El Oro y la Ceniza – Eliette Abécassis

Creo que fue entonces cuando descubrí la castidad, como fuerza y como purificación. En la actualidad recuerdo sin sufrimiento la tensión, la tentación y la continencia, y me parece que aquellos momentos fueron para mí los que contenían mayor amor, pues la alegría es más fuerte que el placer y la comunión espiritual más genuina que la de la carne.

Félix se burlaba: «El hombre que no es tentado no puede alcanzar el reino de los cielos», sentenciaba con guasa. O bien decía que yo practicaba la abstinencia como medio para evitar la propagación de la simiente humana, que multiplicaba de modo indefinido el sufrimiento y perpetraba el reino del Mal. Luego añadía, en tono irónico, que la concupiscencia era el arma de Satán y que la fornicación reducía al hombre a un estado de imbecilidad.

En el fondo, no andaba equivocado. Poco me habría importado no desearla. Casi me reprochaba el hacerlo. ¿No es acaso el deseo como el mal? ¿Estúpido, brutal, desenfrenado, irracional en su causa, terco en su voluntad, limitado en sus ideales?
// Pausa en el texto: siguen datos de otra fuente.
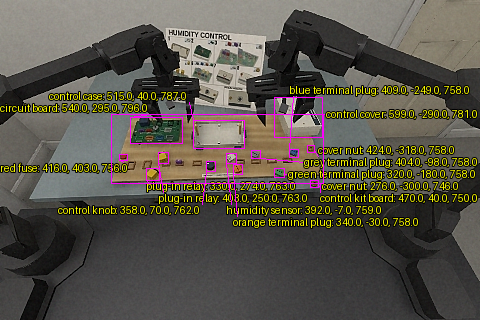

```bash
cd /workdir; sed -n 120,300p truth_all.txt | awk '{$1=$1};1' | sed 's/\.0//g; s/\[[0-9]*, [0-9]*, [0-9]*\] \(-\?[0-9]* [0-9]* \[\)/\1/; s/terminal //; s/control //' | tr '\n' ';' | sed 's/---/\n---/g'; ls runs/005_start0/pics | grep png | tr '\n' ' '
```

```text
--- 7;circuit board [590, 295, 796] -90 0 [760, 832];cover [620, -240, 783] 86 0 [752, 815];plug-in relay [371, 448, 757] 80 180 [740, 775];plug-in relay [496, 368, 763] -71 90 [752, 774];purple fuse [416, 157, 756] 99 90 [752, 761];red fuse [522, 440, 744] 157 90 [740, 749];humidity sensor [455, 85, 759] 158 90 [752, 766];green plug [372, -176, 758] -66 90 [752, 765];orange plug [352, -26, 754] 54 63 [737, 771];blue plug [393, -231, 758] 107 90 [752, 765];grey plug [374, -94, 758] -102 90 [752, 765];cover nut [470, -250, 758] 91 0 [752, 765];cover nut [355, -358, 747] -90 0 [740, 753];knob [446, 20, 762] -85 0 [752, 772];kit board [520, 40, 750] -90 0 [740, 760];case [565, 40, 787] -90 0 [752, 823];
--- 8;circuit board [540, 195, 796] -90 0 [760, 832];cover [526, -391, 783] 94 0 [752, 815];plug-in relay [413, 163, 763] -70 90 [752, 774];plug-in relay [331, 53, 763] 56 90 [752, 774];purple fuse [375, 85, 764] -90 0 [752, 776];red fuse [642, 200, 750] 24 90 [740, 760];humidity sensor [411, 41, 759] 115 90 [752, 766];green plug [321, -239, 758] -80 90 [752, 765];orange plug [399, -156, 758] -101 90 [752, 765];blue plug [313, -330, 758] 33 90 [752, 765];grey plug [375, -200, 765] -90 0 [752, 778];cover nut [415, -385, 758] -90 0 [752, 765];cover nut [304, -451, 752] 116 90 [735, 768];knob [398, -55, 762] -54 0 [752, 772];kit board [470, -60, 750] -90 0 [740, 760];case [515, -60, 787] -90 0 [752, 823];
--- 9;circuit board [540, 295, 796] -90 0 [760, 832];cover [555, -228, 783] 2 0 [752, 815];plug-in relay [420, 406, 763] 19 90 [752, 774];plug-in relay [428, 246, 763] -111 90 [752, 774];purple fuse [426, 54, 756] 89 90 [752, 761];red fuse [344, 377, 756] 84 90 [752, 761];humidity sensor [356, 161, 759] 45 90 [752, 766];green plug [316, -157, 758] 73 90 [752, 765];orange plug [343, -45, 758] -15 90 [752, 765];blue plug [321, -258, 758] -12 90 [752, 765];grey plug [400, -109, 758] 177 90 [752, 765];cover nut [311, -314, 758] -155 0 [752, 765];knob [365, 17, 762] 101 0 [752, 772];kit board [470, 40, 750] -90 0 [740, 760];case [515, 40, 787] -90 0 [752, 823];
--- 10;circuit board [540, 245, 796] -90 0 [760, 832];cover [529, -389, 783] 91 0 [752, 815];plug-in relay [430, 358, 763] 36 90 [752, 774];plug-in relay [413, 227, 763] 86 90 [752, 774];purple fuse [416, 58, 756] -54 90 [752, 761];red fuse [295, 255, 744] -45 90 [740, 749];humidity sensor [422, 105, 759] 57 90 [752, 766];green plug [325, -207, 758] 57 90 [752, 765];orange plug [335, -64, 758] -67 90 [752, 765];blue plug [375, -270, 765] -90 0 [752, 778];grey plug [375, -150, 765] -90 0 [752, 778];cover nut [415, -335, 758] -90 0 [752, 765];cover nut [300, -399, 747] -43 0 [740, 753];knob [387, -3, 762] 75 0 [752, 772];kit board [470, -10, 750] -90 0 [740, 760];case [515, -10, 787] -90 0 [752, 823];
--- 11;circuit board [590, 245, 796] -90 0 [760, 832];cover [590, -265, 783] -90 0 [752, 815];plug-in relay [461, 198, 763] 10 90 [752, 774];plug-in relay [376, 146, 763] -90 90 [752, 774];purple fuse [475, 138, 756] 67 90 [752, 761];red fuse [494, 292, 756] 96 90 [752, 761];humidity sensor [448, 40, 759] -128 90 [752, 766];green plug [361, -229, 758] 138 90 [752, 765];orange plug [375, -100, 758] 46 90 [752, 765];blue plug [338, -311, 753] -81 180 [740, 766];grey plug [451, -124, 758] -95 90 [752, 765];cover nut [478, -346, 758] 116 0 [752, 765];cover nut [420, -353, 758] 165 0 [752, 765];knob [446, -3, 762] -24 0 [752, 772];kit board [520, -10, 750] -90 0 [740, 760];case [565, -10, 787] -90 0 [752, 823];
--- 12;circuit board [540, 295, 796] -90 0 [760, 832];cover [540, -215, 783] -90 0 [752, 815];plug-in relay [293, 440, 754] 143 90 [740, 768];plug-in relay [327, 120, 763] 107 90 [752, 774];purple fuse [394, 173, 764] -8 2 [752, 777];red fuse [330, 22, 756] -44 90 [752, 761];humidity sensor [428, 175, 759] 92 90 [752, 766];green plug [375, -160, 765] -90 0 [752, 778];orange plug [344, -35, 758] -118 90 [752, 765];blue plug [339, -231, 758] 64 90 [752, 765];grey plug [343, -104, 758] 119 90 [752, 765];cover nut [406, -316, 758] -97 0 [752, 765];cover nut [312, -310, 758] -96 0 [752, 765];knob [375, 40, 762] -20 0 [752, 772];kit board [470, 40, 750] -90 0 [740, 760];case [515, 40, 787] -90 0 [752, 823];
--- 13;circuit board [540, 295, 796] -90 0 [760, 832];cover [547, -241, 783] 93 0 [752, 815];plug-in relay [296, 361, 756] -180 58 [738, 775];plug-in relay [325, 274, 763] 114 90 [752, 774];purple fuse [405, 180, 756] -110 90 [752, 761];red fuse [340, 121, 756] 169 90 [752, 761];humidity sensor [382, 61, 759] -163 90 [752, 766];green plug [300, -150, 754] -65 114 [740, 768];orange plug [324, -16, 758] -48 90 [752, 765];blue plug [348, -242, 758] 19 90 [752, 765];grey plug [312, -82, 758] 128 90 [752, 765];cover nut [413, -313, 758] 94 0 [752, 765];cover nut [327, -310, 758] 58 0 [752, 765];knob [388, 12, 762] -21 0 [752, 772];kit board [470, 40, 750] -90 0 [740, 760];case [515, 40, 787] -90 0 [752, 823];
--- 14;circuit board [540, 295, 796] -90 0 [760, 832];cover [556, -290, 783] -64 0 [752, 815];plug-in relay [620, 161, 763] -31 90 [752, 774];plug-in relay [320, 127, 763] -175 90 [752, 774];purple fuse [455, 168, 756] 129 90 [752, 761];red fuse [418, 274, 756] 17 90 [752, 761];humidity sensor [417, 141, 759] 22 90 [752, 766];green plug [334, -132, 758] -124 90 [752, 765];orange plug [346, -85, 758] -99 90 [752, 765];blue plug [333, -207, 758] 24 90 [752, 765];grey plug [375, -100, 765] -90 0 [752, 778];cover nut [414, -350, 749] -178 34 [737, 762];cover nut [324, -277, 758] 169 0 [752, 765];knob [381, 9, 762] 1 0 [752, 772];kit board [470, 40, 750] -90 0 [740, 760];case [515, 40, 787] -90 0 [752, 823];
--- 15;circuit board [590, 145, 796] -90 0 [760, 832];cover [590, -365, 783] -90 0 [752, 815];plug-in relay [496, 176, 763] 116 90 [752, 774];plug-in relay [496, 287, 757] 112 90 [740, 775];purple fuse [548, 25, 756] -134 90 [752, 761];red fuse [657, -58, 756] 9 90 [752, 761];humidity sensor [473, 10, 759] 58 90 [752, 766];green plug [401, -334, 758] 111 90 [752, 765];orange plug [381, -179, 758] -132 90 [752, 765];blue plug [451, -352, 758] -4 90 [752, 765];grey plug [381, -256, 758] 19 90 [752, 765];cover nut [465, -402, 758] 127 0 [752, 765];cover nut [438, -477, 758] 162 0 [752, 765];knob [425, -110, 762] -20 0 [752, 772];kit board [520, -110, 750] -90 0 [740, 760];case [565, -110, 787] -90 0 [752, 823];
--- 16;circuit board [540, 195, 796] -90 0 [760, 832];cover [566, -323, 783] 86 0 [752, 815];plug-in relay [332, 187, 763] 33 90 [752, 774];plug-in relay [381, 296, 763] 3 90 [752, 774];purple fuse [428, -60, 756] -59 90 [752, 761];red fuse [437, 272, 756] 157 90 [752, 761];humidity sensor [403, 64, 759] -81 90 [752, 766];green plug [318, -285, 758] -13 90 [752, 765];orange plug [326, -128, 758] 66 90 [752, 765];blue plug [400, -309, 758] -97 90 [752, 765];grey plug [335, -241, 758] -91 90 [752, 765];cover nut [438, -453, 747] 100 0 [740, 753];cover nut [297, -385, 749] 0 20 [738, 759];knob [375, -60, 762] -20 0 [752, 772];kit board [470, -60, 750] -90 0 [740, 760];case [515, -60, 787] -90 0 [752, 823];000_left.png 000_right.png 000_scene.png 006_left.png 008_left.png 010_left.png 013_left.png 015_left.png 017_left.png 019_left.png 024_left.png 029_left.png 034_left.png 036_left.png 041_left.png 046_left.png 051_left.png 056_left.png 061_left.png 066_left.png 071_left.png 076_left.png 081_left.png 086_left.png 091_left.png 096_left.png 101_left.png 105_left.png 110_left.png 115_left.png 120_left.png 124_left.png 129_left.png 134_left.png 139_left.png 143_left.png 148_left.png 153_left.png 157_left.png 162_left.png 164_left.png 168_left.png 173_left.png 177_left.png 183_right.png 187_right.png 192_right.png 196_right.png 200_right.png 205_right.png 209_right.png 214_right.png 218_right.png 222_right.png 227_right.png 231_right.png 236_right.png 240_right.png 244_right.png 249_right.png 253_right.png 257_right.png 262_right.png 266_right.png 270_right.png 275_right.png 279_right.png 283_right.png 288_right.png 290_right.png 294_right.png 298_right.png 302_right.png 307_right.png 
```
Igual que el mal, en cuanto se ha saciado, en cuanto se ha aniquilado, se empeña en renacer. Él es el príncipe de las tinieblas, provisto de una fuerza virulenta y temible. Puede abalanzarse sobre su presa; o bien agazaparse y avanzar despacio, arrastrándose o deslizándose. Igual que el mal, arde y hiela, se esconde bajo máscaras y se metamorfosea y, como el mal, procura actuar por encantamiento, seducir con el embrujo del verbo. Sin embargo, no llega a asir nada aparte de la presencia de un objeto inmediato. Igual que el mal, busca la materia, sin principio ni fin, sin razón alguna, aparece y desaparece en un instante y sólo deja tras de sí el perfume degenerado de una noche de desesperación.

Félix decía que había límites, que había obrado bien siguiendo sus consejos, pero que no debía exagerar.

Yo, por mi parte, pensaba que él no conocería nunca ese vértigo de cada instante, ese momento crucial en el que se siente que la propia vida puede dar un vuelco. No conocería nunca el paroxismo del deseo, la extraña satisfacción de no saciarlo.

No, no era el deseo lo que me ligaba a Lisa Perlman. Era otra cosa.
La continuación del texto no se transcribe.